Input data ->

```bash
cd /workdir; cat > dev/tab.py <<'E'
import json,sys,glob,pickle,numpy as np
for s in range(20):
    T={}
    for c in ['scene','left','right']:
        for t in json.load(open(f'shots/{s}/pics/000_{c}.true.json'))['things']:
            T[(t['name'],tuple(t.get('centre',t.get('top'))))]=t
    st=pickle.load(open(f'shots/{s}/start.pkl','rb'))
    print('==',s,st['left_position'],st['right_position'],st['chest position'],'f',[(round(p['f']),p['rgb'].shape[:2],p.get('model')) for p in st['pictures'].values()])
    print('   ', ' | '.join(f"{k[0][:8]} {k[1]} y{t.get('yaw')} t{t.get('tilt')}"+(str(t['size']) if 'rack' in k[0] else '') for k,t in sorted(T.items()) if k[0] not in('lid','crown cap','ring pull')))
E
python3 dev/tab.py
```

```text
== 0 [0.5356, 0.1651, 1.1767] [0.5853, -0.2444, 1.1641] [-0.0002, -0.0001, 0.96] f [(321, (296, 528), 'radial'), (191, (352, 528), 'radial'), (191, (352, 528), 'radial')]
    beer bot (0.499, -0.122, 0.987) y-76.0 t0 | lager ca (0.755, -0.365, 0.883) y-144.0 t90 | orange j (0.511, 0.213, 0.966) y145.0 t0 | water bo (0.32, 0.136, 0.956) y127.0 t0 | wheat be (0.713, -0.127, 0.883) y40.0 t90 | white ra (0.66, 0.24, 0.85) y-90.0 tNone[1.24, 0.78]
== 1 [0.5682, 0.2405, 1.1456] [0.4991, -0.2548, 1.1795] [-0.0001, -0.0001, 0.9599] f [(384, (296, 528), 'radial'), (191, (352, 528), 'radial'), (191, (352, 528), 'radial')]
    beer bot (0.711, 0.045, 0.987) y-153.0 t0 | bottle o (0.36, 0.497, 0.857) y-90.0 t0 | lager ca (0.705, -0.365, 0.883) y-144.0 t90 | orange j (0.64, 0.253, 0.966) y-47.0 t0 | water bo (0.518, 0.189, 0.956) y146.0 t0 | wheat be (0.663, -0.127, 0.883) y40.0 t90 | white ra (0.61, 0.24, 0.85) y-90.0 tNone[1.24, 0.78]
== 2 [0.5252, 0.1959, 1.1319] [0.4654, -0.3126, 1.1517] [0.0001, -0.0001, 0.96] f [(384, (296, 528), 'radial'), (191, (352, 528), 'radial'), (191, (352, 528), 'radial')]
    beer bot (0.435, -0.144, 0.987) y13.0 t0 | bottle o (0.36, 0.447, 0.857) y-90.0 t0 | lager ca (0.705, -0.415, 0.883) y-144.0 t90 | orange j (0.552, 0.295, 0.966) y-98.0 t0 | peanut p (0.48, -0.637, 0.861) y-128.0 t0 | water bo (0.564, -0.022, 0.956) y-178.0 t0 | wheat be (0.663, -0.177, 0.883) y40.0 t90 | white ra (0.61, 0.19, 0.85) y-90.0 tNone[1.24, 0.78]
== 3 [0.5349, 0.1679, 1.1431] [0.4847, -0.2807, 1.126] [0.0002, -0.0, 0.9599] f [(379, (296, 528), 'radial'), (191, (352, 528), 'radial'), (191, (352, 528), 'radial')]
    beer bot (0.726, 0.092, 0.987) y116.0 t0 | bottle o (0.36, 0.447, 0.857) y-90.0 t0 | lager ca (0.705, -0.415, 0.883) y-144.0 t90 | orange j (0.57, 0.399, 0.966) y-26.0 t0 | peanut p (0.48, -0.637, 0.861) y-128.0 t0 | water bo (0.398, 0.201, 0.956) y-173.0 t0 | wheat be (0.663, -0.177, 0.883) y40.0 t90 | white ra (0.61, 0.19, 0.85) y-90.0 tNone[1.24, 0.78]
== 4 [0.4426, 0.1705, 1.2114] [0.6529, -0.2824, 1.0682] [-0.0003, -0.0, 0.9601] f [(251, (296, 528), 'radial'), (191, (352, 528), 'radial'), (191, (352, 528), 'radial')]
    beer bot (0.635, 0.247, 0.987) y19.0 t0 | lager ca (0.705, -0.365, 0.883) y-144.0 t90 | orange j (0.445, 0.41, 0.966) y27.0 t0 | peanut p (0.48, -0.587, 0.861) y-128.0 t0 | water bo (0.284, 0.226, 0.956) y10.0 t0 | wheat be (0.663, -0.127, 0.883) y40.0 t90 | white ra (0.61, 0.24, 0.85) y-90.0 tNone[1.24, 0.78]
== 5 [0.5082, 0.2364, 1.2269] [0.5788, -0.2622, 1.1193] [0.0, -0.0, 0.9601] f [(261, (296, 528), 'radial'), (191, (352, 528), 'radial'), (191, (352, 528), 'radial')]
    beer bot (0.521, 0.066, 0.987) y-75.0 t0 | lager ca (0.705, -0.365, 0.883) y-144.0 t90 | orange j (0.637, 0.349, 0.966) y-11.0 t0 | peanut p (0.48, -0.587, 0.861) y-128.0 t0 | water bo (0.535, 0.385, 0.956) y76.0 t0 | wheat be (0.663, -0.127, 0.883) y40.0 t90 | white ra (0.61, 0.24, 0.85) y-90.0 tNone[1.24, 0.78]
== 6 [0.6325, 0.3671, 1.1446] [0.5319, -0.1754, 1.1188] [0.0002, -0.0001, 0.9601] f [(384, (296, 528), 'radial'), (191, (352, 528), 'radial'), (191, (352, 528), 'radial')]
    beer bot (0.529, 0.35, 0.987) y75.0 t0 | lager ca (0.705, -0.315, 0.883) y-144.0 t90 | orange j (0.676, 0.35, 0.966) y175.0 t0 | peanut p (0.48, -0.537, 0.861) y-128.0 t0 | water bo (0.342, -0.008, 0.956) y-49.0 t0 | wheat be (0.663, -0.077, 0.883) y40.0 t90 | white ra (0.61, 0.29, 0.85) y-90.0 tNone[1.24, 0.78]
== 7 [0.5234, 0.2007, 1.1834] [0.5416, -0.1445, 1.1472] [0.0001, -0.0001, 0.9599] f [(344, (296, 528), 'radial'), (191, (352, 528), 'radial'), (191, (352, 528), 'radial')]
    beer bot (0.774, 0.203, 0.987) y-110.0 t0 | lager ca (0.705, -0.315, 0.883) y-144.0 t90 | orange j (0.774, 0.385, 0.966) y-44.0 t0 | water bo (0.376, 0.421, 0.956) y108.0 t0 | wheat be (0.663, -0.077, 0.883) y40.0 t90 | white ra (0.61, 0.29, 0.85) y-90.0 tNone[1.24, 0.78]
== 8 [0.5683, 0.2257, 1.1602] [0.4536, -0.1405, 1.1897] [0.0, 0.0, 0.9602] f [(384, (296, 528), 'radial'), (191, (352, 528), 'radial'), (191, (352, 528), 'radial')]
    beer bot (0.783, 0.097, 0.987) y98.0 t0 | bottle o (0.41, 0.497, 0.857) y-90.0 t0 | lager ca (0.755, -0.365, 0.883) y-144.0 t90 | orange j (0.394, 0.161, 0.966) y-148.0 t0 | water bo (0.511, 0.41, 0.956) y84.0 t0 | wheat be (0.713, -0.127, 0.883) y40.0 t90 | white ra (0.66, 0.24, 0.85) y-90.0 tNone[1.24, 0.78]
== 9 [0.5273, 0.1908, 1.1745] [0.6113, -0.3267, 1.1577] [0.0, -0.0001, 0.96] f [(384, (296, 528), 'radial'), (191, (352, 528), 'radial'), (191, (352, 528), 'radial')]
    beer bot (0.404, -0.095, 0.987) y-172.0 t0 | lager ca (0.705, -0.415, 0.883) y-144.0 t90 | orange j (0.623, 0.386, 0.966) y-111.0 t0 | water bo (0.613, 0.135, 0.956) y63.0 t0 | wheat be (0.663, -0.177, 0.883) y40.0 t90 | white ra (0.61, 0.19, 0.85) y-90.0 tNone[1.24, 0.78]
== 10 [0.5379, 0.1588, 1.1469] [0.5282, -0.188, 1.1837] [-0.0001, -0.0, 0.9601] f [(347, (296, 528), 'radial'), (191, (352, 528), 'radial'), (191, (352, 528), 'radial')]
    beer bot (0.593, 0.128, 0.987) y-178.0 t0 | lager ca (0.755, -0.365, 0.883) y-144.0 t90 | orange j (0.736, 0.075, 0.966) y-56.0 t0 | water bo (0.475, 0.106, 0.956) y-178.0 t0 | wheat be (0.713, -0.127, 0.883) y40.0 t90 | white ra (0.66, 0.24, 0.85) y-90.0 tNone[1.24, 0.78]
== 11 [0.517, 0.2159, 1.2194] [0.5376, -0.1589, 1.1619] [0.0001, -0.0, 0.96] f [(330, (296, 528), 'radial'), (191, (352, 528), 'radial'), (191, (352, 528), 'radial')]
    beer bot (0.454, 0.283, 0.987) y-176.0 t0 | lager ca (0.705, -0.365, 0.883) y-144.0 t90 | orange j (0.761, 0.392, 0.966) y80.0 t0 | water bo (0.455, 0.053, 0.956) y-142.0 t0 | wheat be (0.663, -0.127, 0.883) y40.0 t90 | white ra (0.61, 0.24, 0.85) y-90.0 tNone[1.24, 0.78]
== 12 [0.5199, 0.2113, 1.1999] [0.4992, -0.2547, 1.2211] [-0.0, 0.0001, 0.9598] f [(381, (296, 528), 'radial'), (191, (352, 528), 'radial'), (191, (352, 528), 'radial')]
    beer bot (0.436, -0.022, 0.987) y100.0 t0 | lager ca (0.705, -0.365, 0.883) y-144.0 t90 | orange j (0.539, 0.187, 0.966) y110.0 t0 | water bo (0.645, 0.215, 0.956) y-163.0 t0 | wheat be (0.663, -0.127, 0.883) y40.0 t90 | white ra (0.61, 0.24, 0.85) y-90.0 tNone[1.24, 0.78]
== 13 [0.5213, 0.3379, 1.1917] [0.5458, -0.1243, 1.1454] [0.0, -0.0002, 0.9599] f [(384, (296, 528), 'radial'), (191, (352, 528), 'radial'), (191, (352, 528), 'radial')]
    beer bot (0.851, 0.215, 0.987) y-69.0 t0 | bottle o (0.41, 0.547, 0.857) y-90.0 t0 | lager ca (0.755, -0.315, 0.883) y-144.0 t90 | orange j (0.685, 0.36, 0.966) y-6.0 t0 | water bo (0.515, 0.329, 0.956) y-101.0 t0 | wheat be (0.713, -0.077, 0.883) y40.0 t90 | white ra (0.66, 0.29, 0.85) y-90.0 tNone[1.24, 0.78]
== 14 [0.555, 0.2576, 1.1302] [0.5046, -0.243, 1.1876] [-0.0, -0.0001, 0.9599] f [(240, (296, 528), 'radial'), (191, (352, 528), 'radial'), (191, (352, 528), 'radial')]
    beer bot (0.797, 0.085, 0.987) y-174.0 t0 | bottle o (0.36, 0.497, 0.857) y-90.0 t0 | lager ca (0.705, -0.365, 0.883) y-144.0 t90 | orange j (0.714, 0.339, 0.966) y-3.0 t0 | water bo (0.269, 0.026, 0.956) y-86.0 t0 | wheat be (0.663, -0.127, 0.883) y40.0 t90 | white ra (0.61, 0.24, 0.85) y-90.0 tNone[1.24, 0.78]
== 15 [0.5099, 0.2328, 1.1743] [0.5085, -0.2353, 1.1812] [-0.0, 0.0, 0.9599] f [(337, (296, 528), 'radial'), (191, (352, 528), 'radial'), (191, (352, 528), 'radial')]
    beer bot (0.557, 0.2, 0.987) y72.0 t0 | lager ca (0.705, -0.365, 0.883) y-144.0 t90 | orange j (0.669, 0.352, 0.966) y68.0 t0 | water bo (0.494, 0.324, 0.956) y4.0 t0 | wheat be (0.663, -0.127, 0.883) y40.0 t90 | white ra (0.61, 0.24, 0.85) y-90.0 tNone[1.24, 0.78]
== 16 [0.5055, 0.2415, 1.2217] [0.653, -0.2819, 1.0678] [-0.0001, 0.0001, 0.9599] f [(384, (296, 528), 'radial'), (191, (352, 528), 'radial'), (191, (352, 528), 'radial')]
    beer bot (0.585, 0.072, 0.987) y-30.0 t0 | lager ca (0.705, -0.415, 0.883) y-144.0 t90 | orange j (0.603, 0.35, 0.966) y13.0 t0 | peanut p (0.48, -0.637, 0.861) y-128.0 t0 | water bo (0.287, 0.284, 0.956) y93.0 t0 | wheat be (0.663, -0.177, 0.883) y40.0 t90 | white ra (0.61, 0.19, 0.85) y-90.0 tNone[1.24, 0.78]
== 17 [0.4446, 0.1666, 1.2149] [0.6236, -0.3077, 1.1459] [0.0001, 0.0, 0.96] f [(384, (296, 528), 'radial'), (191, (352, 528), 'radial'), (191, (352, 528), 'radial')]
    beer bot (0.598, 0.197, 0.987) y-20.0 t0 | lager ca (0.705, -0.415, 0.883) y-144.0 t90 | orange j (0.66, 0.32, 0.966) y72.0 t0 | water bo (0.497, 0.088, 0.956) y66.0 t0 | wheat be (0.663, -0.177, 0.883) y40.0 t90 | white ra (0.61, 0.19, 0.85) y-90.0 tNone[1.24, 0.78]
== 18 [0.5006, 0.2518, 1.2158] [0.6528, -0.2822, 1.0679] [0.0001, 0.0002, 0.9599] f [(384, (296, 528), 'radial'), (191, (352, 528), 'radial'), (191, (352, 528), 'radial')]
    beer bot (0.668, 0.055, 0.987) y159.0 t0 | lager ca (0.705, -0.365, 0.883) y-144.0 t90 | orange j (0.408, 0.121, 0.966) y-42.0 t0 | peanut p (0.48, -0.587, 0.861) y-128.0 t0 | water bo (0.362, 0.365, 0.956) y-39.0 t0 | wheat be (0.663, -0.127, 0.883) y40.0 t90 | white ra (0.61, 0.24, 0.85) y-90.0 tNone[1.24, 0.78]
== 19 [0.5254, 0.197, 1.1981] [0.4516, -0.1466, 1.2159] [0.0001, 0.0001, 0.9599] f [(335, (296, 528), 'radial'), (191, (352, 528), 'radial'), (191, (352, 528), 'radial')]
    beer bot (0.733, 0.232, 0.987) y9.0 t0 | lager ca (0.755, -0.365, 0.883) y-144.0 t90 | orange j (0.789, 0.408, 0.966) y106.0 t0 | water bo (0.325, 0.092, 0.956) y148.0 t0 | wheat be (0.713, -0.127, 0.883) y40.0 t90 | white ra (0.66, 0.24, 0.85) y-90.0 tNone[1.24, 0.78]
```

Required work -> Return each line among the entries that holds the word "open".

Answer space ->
        for t in json.load(open(f'shots/{s}/pics/000_{c}.true.json'))['things']:
    st=pickle.load(open(f'shots/{s}/start.pkl','rb'))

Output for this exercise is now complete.